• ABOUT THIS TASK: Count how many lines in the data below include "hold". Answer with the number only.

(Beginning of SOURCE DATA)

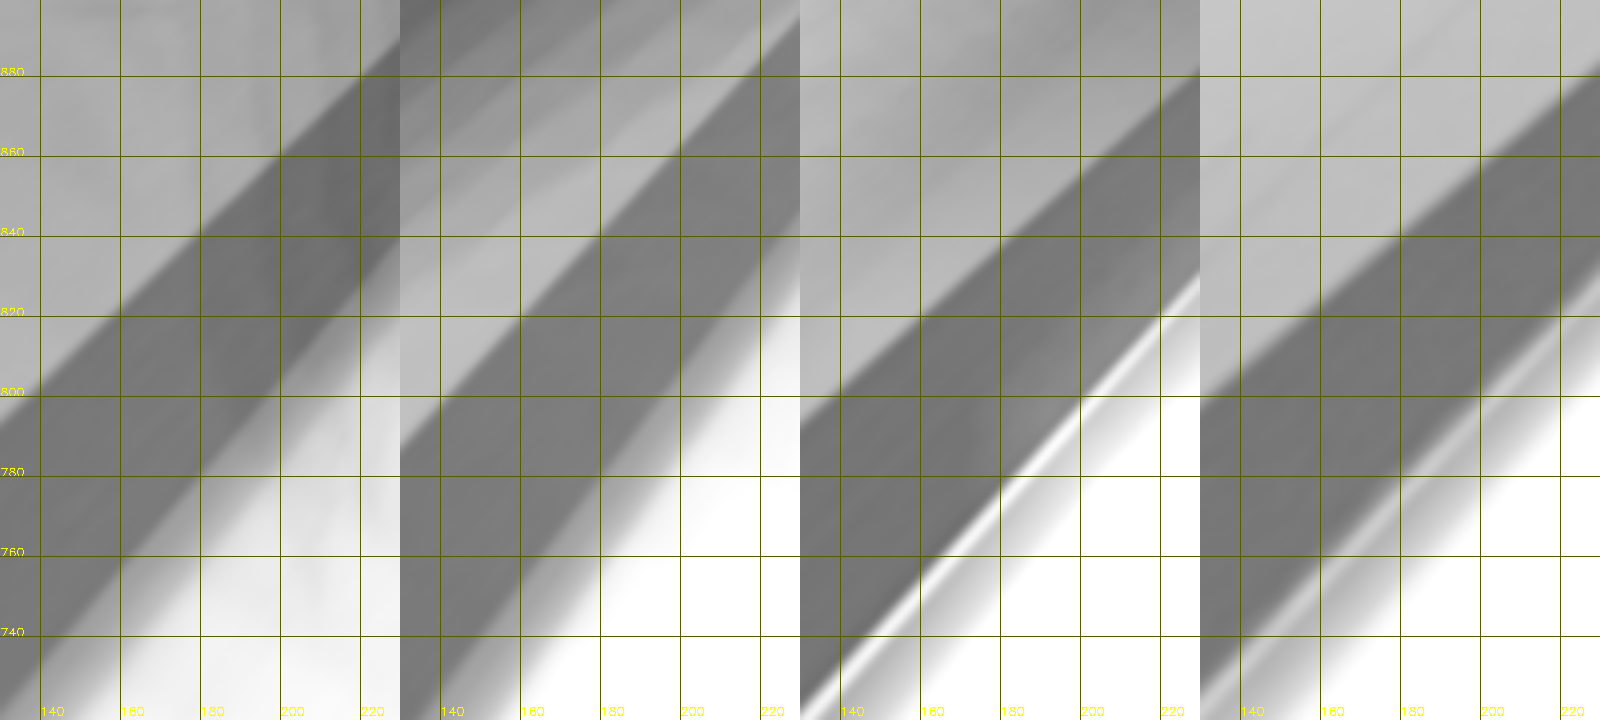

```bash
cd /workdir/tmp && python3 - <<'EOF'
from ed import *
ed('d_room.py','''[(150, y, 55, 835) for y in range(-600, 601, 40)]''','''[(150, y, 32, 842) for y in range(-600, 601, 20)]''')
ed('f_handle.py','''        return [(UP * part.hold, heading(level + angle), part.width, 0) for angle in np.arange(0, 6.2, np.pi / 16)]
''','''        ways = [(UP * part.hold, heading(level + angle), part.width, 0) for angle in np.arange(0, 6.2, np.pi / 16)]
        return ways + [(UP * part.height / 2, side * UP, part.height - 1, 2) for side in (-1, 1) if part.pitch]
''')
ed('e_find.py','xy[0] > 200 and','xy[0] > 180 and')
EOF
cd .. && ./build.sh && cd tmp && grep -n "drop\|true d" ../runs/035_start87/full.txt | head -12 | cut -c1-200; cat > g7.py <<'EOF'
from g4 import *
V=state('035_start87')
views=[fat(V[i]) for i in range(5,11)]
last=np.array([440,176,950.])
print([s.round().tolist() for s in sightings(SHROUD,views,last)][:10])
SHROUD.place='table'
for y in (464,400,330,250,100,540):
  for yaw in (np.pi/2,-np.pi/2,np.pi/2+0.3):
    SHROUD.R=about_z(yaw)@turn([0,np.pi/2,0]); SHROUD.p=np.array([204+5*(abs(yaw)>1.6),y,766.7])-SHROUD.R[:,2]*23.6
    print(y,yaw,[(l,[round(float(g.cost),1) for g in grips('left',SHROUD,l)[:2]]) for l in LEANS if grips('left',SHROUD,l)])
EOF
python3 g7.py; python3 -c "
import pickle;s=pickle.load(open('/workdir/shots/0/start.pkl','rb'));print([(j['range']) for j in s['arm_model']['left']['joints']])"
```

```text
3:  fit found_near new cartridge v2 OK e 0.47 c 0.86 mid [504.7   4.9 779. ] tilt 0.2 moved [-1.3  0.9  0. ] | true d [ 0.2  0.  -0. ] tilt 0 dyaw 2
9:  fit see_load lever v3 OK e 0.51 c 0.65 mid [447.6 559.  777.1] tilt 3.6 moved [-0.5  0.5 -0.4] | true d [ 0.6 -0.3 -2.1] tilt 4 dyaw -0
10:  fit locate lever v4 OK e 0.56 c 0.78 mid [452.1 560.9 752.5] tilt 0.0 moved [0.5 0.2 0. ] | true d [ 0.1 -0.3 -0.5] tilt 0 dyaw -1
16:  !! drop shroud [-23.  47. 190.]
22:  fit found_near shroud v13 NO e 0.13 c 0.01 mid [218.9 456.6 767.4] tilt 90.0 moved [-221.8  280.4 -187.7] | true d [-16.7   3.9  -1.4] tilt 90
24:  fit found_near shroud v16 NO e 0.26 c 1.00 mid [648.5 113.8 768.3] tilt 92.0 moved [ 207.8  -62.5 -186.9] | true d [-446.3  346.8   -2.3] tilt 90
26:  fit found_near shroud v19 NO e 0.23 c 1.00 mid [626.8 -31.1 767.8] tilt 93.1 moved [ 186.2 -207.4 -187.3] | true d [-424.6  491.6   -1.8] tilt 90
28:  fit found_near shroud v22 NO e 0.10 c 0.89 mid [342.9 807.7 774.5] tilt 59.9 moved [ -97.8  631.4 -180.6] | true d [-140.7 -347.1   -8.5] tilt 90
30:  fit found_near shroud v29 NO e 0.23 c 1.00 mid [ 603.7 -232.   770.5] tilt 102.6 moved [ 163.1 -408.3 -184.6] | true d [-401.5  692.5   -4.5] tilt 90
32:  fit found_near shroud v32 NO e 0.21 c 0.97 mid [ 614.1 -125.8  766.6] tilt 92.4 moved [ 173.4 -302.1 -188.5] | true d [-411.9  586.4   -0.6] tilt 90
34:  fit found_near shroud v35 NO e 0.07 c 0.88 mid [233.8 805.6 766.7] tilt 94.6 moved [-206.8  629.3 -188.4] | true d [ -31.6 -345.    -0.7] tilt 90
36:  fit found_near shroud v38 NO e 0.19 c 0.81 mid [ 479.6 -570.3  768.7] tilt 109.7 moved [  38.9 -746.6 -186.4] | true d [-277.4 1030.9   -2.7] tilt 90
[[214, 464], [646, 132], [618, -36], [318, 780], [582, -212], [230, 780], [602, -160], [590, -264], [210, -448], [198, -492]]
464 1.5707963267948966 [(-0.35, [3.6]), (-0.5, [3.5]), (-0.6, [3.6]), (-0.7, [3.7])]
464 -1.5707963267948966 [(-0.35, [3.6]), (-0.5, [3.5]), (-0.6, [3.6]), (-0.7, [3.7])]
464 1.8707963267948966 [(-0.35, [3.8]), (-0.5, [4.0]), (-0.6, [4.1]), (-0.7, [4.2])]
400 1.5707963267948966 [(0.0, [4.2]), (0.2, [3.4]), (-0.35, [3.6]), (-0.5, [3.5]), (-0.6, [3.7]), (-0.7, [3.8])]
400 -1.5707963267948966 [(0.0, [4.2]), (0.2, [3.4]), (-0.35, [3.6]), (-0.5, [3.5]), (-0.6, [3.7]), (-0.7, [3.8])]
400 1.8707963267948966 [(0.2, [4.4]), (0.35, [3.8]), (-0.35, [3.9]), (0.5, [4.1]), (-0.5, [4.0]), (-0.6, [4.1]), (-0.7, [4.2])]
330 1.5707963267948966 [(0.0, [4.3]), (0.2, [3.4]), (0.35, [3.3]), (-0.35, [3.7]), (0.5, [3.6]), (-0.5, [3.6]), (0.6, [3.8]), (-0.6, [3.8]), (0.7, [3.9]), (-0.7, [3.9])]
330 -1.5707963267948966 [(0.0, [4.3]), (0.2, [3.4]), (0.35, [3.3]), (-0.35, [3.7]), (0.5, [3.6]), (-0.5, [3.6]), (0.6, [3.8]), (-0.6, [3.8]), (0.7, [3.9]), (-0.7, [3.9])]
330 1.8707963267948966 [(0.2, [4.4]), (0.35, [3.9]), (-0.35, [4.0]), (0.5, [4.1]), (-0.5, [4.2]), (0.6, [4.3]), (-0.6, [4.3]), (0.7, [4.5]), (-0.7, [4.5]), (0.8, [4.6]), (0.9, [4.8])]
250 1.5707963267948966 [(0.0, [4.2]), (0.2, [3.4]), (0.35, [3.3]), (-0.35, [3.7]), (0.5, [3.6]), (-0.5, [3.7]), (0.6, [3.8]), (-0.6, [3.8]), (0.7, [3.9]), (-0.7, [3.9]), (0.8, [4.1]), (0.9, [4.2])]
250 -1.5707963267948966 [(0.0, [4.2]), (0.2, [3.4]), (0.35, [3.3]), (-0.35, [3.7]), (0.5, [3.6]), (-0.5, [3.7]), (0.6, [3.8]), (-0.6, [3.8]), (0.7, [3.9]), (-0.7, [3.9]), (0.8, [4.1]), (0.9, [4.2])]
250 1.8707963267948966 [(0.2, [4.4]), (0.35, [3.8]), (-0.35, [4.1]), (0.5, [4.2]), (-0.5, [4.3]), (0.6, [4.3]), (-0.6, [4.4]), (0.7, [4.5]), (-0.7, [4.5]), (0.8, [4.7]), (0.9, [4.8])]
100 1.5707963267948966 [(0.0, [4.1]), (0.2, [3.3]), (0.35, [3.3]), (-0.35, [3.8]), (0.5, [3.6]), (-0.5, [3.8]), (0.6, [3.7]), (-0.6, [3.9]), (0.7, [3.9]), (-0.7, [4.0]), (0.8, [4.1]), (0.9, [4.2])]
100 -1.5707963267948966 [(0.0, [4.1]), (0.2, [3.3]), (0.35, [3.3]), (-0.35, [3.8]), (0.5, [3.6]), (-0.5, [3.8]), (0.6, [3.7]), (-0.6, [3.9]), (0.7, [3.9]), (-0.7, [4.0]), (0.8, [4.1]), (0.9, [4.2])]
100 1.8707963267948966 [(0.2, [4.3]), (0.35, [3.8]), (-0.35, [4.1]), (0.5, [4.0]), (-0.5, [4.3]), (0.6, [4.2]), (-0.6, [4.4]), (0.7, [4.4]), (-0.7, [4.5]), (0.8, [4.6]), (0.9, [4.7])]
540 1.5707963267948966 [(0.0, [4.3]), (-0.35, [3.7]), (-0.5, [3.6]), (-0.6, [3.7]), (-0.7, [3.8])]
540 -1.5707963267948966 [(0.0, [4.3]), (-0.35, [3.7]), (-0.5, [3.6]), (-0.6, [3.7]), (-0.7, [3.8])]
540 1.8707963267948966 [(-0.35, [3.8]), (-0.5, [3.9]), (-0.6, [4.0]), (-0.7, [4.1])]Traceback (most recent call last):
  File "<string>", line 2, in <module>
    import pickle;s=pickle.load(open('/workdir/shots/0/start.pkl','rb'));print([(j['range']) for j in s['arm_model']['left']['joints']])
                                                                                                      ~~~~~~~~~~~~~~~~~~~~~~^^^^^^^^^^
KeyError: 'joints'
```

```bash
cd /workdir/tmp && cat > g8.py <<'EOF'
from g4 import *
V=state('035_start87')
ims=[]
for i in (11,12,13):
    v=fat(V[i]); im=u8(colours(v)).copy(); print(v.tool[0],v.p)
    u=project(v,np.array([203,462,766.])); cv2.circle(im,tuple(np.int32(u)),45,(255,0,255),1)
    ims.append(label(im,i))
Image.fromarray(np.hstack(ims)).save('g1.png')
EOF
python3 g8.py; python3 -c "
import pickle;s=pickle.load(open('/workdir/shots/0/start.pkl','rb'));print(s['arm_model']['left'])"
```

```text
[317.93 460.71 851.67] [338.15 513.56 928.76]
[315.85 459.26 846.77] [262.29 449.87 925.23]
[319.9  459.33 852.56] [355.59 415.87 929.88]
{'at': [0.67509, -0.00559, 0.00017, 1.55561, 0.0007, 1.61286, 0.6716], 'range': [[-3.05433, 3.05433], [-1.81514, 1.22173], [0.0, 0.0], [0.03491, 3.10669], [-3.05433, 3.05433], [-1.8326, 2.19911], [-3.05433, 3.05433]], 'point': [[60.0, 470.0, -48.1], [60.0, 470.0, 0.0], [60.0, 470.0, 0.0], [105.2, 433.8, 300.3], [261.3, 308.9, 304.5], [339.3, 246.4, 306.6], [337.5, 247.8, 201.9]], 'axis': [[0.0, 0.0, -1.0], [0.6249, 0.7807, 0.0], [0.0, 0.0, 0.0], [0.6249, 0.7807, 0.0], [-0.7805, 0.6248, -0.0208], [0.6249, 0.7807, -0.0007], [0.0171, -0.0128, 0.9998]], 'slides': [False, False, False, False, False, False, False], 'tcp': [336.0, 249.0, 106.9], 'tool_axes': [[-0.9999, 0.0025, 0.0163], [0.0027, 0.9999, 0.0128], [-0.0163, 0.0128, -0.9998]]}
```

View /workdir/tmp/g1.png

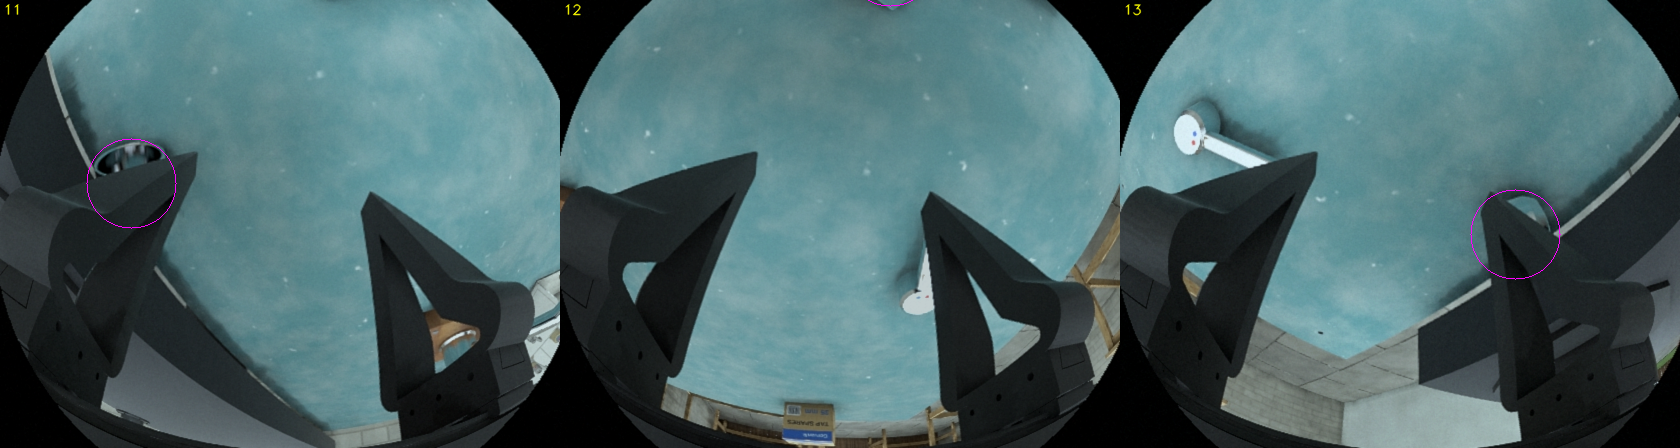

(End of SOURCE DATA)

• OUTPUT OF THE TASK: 2